De la mort

 

ODE

 

 

Voyant mort un camarade

Avec qui si souvent nous avons ri,

Tout mon esprit s’est ému

Et ma gaîté s’en est allée,

Mais qui n’est pas troublé

À la pensée de ce pas

Qui au monde n’a plus de retour,

Quand l’homme dans la force de l’âge

N’a pas d’ami qui le seconde

Dans son duel avec la mort.

 

Je ne savais plus vraiment où j’étais

Quand le compagnon trépassé

Fut froidement abandonné

Dans un recoin du cimetière.

Je ne fus pas plus tôt à la maison

Que mon cœur me parla ainsi :

« Comme les gens ont vite fait de partir !

Comme tous nous glissons dans la fosse

Où sur un corps privé de vie

Les vers jouent à tire-qui-peut ! »

 

Fils ingrats de notre misère,

Pour vous nous engraissons la chair ;

Nous achetons le morceau le plus cher

Pour vous donner une chère meilleure.

De rien, pauvres, ne nous sert

La pierre dure qui couvre

Les peaux et les os ;

L’héritier est pressé de nous voir dessous

Et pour envelopper les dépouilles

Ne nous plaindra pas un linceul.

 

Voir la poussière que l’on devient

Quand le soleil nous a quittés

Et ne considérer que des vanités,

C’est avoir des yeux de cire.

Savoir que le plus riche meurt

Et s’attacher amoureusement à l’or,

C’est avoir un cœur de bois.

De bois, soit, mais lorsque la mort

Y frappe de ses pieds directs,

L’âme lui ouvre, et en sort.

 

« Si vous fuyez aujourd’hui, dit la farouche,

Demain je vous attraperai ;

De chaque main maniant l’arbalète,

Fléau de la personne vivante,

D’un sexe comme de l’autre je fais ma cible,

Je frappe valets et seigneurs ;

Esprit, courage, bonne mine

Sont indifférents à mon bras

Et les yeux de cette Toulousaine,

Morts, ne feront plus les mourants. »

 

Moi-même qui me plais à écrire,

(Que ma plume fasse bien ou mal)

Et aussi celui qui me lira,

Un jour nous cesserons de vivre.

Le premier des hommes est mort,

La première femme a tourné en pourriture.

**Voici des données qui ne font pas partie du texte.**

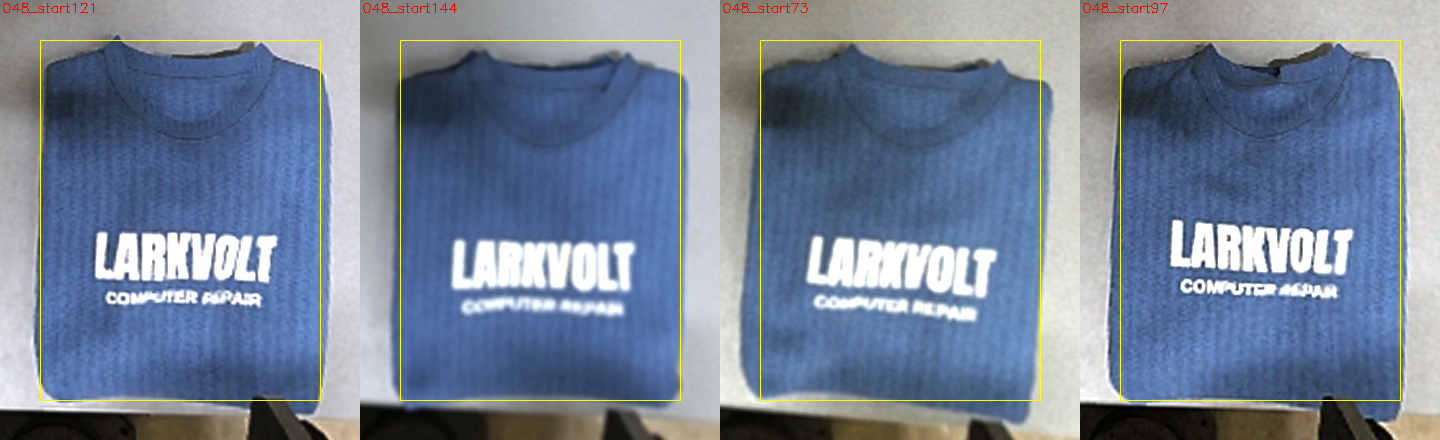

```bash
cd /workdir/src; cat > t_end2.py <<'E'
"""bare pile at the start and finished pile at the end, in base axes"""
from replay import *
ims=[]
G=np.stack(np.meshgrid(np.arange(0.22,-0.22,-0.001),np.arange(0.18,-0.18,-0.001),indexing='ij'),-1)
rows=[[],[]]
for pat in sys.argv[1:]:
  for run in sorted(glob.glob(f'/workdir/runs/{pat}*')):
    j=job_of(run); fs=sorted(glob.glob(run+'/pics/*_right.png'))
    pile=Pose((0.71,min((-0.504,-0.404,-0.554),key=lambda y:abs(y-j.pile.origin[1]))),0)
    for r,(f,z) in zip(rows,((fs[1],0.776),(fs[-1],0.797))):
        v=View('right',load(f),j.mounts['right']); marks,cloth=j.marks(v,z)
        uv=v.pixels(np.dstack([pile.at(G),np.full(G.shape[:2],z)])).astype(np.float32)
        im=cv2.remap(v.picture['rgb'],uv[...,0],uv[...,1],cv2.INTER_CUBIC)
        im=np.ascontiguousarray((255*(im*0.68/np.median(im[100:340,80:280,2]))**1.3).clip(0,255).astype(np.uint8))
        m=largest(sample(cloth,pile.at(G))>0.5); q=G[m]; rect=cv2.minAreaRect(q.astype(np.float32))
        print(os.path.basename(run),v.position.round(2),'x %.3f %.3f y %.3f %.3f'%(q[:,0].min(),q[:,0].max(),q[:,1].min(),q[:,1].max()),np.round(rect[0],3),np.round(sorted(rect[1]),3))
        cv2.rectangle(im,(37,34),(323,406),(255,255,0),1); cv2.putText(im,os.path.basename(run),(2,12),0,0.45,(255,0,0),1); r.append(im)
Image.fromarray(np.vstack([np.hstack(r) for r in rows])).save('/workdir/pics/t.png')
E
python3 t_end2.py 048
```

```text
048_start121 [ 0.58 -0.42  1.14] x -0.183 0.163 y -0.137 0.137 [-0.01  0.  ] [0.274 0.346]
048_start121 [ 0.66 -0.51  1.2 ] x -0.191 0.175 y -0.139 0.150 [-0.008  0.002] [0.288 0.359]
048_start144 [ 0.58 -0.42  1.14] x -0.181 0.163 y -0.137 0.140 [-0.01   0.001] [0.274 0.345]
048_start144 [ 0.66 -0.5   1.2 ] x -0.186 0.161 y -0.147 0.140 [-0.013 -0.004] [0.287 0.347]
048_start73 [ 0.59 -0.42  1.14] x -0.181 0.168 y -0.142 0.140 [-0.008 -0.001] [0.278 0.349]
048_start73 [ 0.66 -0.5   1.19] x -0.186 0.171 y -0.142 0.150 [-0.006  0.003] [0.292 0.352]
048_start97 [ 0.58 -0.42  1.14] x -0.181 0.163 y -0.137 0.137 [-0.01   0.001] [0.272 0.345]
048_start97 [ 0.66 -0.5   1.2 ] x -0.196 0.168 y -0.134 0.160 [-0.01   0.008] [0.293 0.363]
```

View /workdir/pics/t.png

Redevables en furent l’un et l’autre

Au péché qui les fit tomber ;

Tous deux remboursèrent leur dette

Et ne purent plus emprunter.

 

En attendant que l’heure vienne,

Celle qui vient bon gré mal gré,

Pourquoi péché-je si souvent

Du cœur, de la main, de la langue ?

Devant l’arrêt qui veut que nous mourions

Je me sens tout épouvanté.

Ce qui m’alarme, ce n’est pas

De voir le temps qui s’enfuit,

Mais de songer à ce que devient l’âme

Quand elle est sortie de son enveloppe.

 

Il m’arrive de rester pensif

Devant celui qui pèche à l’étourdie

Et pour plus ou moins de temps

Va languir dans le Purgatoire.

Encore que ce triste lieu

Soit plein de douleur et de flammes,

Au moins un jour on sort de peine

Et la cendre se refroidit

De l’âme que l’ange emmène

Dans le repos du paradis.

 

Las ! mais que feront les malheureux

Que la male-mort surprendra

Et que Satan engloutira

Dans les abîmes rigoureux ?

Elles ne feront que maudire,

Que brûler sans se consumer,

Sans répit d’un quart d’heure :

Abîmes horribles et puants

Où éternellement l’on pleure

Et où l’on grince des dents.

 

Tournons-nous vers la merveille

Qui a ravi un apôtre :

Ce que le cœur de l’homme n’a pas conçu,

Son œil ne l’a pas vu,

Cela n’est pas entré dans son oreille.

Tant de ravissement est réservé

À celui qui donne son cœur à Dieu

Pour admirer un jour sa face,

Là où dans le bonheur de l’éternité

Les anges confirmés en grâce

Adorent la Divinité.

 

Ô corps d’un ami, tu dors à cette heure

Et certes tu te réveilleras,

Et toi, l’esprit, tu guériras,

Si ici-bas tu te purifies encore.

Si au paradis tu séjournes,

Nous prions Dieu de t’y voir

Loin des maladies et de la guerre.

Pour cela j’implore la grâce

De Celui qui a fait le Ciel et la Terre,

Moi, misérable pécheur.

 

 

 

Pierre GOUDELIN.

 

(Trad. A. B., revisant trad. J. M. Cayla.)

 

Recueilli dans Anthologie de la poésie occitane,

choix, traduction et commentaires

par André Berry, Librairie Stock, 1961.